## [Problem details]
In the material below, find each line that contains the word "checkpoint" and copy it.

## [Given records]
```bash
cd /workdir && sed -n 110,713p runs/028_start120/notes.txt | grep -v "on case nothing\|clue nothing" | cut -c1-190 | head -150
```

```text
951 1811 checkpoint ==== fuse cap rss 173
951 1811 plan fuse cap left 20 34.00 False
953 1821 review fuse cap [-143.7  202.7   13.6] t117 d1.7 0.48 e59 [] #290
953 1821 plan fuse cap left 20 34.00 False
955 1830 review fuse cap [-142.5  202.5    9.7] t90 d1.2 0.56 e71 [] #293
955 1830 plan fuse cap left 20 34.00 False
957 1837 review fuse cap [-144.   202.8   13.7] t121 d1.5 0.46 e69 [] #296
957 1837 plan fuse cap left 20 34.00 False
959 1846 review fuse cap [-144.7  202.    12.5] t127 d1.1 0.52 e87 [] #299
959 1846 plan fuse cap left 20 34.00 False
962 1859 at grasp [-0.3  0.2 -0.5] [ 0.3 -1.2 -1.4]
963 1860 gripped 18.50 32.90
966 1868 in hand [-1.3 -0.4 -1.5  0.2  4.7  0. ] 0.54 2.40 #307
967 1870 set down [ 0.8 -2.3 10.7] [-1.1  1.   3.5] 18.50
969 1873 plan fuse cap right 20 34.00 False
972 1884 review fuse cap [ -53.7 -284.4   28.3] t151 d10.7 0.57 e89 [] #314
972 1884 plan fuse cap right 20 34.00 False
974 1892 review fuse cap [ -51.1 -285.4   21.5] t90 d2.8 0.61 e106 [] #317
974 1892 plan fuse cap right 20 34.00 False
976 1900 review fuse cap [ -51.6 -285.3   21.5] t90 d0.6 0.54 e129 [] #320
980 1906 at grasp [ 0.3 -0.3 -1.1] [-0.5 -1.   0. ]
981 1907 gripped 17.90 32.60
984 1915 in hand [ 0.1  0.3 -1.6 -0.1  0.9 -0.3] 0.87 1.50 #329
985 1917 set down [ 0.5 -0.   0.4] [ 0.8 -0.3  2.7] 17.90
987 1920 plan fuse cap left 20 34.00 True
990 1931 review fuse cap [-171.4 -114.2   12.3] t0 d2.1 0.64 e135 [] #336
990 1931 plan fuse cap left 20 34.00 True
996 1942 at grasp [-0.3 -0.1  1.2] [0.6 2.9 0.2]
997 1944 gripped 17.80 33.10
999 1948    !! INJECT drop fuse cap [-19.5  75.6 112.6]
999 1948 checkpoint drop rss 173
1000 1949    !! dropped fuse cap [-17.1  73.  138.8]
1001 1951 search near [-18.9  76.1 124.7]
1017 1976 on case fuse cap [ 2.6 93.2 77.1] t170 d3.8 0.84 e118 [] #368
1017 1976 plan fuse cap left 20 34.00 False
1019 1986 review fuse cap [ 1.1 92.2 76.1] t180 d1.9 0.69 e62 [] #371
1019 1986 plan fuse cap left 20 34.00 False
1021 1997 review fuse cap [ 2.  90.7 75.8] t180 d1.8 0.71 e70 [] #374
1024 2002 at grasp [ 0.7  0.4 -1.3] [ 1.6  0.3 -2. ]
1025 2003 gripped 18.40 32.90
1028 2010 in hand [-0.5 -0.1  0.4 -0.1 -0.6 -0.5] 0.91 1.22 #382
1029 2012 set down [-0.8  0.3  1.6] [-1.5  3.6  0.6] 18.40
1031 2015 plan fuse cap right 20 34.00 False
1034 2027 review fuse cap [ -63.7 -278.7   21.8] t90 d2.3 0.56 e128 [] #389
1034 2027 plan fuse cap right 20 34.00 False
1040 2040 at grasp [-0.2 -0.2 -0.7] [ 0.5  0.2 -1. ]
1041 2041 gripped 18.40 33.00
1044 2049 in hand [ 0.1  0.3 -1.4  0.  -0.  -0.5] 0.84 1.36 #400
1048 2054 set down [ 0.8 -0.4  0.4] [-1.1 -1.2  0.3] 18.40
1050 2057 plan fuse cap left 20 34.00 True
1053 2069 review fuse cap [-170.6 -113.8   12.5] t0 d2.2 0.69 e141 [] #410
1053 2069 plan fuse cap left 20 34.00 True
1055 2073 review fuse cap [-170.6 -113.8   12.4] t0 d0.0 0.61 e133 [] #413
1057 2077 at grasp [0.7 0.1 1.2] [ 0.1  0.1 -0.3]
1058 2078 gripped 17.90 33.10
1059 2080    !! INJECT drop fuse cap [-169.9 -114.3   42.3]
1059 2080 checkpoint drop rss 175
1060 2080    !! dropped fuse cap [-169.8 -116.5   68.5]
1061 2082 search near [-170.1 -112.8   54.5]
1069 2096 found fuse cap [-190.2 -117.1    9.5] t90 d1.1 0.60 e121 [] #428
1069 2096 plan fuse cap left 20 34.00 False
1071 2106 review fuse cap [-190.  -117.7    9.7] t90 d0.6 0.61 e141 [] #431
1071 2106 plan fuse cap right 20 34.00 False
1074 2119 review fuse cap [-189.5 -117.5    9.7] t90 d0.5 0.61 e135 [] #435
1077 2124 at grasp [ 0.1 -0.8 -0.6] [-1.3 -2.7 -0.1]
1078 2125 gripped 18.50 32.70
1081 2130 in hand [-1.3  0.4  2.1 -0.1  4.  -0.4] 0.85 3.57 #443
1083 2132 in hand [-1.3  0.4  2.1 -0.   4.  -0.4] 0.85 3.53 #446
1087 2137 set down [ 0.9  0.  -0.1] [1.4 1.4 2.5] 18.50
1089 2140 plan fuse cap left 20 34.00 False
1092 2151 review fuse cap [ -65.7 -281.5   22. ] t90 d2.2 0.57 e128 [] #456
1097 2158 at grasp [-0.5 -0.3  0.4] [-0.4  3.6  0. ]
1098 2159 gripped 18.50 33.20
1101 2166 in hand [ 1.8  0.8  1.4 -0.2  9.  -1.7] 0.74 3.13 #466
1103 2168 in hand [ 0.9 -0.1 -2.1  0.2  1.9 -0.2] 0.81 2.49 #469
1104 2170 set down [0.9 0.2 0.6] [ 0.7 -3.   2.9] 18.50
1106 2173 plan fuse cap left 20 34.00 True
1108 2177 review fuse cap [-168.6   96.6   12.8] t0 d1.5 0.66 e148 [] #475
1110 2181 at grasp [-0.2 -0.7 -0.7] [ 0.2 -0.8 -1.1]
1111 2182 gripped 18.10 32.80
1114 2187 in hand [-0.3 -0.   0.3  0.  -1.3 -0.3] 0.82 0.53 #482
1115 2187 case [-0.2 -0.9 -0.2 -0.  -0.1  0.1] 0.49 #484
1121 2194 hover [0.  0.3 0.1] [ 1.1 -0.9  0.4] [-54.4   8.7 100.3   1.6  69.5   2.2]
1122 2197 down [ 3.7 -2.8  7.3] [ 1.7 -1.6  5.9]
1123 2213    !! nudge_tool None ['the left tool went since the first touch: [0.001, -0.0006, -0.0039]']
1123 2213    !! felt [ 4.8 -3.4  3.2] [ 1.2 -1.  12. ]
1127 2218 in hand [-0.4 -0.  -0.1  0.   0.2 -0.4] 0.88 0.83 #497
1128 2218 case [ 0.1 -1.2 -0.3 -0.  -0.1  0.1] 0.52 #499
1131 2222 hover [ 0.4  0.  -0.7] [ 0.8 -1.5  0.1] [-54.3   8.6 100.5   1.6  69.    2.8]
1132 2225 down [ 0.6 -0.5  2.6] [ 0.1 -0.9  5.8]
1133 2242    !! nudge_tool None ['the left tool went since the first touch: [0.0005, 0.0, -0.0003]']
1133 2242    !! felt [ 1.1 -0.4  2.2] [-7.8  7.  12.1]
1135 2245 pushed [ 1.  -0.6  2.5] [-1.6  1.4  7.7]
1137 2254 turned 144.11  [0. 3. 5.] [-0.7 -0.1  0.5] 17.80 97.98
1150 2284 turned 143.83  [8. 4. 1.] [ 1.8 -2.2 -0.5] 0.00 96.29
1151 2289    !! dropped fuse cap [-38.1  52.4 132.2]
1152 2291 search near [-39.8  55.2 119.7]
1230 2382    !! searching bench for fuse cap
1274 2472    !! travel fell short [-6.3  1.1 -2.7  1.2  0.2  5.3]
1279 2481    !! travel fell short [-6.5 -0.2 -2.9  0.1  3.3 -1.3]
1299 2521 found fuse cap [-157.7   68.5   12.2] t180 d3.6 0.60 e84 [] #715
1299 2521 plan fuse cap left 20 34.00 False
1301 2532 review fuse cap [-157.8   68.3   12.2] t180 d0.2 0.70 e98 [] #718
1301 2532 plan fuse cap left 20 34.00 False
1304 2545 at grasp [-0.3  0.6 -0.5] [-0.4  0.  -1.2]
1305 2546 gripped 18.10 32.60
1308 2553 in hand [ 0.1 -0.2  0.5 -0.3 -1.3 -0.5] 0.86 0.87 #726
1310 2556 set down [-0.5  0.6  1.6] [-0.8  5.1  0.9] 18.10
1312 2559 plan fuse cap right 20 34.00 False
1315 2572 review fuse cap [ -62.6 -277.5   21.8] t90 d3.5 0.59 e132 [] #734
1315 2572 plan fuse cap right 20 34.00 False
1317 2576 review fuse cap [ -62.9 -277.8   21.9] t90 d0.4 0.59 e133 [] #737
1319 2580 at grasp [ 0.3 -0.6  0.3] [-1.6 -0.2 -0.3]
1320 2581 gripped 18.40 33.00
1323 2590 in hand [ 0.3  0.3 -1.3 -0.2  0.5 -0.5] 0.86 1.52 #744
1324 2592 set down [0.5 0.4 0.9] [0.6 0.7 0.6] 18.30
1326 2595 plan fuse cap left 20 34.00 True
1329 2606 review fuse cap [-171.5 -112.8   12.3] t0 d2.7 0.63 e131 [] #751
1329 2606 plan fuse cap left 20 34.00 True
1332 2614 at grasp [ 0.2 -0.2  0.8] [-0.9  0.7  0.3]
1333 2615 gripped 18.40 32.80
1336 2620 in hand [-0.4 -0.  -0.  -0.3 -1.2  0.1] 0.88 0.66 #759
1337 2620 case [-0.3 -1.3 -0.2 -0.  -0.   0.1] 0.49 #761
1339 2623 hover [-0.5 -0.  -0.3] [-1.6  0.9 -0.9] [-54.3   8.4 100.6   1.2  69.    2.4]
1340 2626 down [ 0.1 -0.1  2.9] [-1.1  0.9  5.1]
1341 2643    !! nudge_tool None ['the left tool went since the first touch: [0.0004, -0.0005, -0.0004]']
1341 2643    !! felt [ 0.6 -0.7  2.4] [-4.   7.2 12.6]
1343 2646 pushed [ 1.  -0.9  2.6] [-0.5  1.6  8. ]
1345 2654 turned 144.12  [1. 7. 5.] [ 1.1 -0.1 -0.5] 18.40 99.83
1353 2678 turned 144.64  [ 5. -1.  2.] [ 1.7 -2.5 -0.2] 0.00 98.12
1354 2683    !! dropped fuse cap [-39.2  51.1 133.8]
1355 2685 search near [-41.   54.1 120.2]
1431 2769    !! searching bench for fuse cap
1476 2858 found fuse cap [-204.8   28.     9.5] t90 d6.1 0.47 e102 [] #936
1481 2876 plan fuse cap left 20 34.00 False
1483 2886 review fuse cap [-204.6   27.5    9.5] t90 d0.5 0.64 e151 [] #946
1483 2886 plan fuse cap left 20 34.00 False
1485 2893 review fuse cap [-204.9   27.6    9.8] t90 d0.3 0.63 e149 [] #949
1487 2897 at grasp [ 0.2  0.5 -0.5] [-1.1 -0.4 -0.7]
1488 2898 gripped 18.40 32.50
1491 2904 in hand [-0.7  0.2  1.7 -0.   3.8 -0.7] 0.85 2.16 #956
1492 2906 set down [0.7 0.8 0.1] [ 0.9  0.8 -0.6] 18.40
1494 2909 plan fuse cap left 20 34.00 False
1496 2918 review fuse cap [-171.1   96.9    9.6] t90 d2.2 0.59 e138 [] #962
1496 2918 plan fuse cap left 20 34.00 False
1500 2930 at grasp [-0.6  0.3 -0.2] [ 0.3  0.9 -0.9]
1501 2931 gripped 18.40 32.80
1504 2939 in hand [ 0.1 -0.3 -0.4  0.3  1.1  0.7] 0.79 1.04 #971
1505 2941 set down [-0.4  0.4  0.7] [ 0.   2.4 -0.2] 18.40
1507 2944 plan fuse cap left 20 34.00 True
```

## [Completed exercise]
951 1811 checkpoint ==== fuse cap rss 173
999 1948 checkpoint drop rss 173
1059 2080 checkpoint drop rss 175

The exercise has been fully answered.